March 28, 2011

Arts Innovation Grants fund new courses, other initiatives

The Johns Hopkins University has awarded approximately $20,000 in grants to students and faculty to stimulate new courses in the arts and other arts-related efforts on the Homewood campus, said Winston Tabb, Sheridan Dean of University Libraries and Museums.

The Arts Innovation Program, initiated in 2006, offers funding to faculty to create new courses in the arts for undergraduates, with an emphasis on interdisciplinary and cross-divisional courses. The program also supports the artistic efforts of students, both those currently engaged in arts activities and those wishing to create a new venture, with an emphasis on making connections between Johns Hopkins students and the Baltimore community.

Two student-proposed arts initiatives will benefit from the funding.

Senior Writing Seminars major Stephanie Delman and junior Daniel Litwin, an economics major, will receive a grant to publish an issue of The Bohemian Monthly Magazine, a bimonthly arts and culture print publication that documents and celebrates the arts both within the Johns Hopkins student community and throughout Baltimore City. (To learn more about The Bohemian, go to www
.bohemian-monthly.com.)

Junior Writing Seminars major Jonah Furman will use the funds to develop the Baltimore Curators Series of performances and artist lectures focused on Baltimore’s music scene. The curated musical exhibitions will be held on the Homewood campus, free of charge, with the aim of further integrating the Homewood and Baltimore arts communities. The funding will be used to organize the first two events, planned for spring and fall 2011.

Additionally, two new courses will receive support.

In Sound on Film, student filmmakers from the Krieger School’s Film and Media Studies Program will collaborate with Peabody Conservatory students in the Recording Arts and Sciences Program to design soundtracks for film, from composition and scoring to recording and sound syncing. The final soundtracks will be mastered for DVD and online formats. This lecture and lab course will be taught in fall 2011 by Scott Metcalfe, director of the Recording Arts and Sciences Program, with assistance from Krieger School and Peabody faculty and a range of industry professionals, including Johns Hopkins alumnus Walter Murch ’65, a three-time Academy Award winner for sound and film editing.

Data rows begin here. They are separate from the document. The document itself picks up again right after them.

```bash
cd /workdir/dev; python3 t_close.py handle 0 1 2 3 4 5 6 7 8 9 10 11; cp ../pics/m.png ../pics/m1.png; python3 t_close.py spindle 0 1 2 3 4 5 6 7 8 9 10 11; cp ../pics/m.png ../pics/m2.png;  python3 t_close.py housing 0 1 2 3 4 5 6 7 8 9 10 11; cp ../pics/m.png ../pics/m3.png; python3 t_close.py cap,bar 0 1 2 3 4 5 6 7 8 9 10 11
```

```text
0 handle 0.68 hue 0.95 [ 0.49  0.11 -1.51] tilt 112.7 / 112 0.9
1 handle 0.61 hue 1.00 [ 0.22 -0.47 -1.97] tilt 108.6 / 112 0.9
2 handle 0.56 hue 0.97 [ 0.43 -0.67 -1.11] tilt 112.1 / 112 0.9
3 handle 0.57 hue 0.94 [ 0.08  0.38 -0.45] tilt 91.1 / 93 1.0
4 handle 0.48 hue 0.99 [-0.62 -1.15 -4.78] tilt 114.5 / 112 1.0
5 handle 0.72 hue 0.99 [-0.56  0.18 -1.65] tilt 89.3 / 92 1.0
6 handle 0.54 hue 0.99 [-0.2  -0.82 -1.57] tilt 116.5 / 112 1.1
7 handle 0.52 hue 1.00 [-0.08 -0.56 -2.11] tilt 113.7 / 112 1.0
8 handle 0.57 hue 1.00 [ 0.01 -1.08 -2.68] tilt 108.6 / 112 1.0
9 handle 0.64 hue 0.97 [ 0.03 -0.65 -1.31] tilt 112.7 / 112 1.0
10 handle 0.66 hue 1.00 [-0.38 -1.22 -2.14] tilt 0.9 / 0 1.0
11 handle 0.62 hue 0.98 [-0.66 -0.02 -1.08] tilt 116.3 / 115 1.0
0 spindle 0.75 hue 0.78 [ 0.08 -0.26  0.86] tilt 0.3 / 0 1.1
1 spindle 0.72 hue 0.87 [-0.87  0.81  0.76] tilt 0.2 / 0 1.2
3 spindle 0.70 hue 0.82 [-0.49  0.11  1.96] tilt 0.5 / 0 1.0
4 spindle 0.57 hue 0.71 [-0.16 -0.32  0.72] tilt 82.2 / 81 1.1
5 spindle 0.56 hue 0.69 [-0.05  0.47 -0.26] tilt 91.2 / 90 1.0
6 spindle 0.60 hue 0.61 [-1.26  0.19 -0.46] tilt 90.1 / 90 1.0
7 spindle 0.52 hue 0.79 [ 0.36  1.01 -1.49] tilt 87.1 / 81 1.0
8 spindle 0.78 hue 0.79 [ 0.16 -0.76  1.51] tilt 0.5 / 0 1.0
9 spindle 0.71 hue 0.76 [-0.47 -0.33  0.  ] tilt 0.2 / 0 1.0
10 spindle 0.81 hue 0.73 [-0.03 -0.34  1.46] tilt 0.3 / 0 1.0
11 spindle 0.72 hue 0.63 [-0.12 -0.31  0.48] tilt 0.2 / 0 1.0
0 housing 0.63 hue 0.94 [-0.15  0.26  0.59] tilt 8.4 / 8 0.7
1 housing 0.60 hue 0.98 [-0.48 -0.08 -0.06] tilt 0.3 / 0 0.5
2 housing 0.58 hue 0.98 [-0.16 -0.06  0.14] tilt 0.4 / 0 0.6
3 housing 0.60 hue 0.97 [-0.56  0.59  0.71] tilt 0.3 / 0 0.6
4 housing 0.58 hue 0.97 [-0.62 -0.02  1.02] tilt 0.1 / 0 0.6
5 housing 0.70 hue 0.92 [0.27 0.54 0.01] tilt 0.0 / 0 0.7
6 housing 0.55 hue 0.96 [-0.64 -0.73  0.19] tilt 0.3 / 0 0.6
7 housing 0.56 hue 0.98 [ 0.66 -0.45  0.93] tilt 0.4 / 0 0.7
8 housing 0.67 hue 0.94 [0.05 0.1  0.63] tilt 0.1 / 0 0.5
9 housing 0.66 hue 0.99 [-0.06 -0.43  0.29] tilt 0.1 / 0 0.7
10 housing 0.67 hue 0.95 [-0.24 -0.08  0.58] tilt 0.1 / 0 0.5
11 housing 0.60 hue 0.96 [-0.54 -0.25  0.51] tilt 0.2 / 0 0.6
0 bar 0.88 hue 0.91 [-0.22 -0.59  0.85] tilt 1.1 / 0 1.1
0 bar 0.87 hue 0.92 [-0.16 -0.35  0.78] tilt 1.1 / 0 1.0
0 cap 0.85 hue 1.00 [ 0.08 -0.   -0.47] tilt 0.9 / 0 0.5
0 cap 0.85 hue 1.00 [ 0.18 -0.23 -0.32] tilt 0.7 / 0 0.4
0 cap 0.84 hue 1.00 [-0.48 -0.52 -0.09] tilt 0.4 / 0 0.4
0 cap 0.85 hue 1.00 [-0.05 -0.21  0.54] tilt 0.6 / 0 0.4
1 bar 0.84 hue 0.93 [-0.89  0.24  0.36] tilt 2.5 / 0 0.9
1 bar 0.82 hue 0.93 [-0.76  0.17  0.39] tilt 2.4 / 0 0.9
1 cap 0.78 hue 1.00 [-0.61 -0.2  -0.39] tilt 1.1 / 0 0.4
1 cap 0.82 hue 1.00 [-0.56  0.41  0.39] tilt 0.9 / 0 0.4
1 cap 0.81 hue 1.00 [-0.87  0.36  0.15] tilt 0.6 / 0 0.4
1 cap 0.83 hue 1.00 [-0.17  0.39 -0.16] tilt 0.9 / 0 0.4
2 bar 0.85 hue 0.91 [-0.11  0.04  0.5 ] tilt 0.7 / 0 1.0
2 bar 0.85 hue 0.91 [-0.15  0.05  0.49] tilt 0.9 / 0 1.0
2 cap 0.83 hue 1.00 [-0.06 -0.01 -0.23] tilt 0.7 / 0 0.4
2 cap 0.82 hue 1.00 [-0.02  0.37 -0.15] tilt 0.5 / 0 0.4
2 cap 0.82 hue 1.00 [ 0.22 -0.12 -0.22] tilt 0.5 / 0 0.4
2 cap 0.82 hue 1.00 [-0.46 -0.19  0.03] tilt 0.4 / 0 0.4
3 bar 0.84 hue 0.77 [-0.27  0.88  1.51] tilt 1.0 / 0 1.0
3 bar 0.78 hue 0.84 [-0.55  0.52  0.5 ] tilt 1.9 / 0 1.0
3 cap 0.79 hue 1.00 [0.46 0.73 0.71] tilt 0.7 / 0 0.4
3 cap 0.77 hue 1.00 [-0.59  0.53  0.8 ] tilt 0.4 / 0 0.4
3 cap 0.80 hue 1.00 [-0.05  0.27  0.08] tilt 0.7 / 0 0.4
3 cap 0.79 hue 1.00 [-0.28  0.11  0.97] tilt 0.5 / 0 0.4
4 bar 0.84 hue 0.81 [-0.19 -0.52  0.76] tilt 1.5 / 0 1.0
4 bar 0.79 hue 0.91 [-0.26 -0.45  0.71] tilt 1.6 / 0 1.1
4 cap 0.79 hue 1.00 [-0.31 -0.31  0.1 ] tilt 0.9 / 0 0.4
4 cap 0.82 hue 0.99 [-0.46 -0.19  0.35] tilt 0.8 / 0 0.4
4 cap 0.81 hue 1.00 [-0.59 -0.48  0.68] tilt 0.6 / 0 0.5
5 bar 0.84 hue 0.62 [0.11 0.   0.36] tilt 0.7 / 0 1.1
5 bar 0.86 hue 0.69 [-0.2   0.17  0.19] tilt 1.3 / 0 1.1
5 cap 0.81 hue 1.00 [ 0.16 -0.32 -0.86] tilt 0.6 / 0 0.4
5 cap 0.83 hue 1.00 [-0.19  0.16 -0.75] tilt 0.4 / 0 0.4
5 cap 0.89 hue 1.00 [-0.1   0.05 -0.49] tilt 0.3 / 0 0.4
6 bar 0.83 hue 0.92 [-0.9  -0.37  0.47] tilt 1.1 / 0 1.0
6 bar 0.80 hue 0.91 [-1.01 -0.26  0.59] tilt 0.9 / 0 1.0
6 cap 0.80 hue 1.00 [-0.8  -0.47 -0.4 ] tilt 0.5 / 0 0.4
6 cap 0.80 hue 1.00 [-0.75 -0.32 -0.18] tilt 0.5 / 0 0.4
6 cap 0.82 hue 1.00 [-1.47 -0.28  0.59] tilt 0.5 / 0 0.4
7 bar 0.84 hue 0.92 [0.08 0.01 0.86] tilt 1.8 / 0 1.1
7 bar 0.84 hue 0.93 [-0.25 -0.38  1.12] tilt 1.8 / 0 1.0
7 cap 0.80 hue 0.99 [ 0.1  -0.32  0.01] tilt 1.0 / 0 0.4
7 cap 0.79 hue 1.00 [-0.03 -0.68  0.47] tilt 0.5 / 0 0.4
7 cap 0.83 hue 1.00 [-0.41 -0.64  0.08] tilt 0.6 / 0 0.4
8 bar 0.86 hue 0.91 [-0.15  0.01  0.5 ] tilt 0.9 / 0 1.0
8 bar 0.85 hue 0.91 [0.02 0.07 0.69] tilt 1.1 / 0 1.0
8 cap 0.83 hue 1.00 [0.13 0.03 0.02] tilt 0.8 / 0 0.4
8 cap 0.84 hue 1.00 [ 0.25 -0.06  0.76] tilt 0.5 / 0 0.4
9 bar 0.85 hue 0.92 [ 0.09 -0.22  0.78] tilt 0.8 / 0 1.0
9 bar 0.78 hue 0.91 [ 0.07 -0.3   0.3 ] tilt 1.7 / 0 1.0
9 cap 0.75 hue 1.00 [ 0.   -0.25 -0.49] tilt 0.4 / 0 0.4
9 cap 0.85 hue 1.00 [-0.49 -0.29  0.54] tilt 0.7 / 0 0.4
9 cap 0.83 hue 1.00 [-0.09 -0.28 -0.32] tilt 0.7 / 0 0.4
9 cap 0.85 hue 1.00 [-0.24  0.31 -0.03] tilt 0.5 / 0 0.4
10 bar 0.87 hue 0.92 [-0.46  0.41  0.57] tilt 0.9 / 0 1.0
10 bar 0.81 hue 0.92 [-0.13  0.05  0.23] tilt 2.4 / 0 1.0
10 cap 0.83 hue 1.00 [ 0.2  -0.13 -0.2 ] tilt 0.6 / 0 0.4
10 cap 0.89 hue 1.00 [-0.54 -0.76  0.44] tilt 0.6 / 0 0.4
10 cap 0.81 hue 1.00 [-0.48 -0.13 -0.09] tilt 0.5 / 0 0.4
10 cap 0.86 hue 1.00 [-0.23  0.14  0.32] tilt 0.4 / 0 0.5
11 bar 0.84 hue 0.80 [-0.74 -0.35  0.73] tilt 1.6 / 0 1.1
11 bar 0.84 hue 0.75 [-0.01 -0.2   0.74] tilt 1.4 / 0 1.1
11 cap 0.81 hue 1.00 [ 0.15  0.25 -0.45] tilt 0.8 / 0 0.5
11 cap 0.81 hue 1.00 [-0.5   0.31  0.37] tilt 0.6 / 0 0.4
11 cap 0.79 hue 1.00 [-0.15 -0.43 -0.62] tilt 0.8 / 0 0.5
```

Also sponsored by the Film and Media Studies Program is Baltimore Live: The Cinematic Arts Through the Lens of Baltimore Filmmakers, to be taught in spring 2012 by film and video artist Jimmy Roche. The course will bring local practicing filmmakers into the classroom to share their experiences and teach students how to make films and videos that utilize the unique locations, stories and people of Baltimore. Baltimore Live will be open to any student who has completed a beginning-level film production course at either Johns Hopkins or the Maryland Institute College of Art.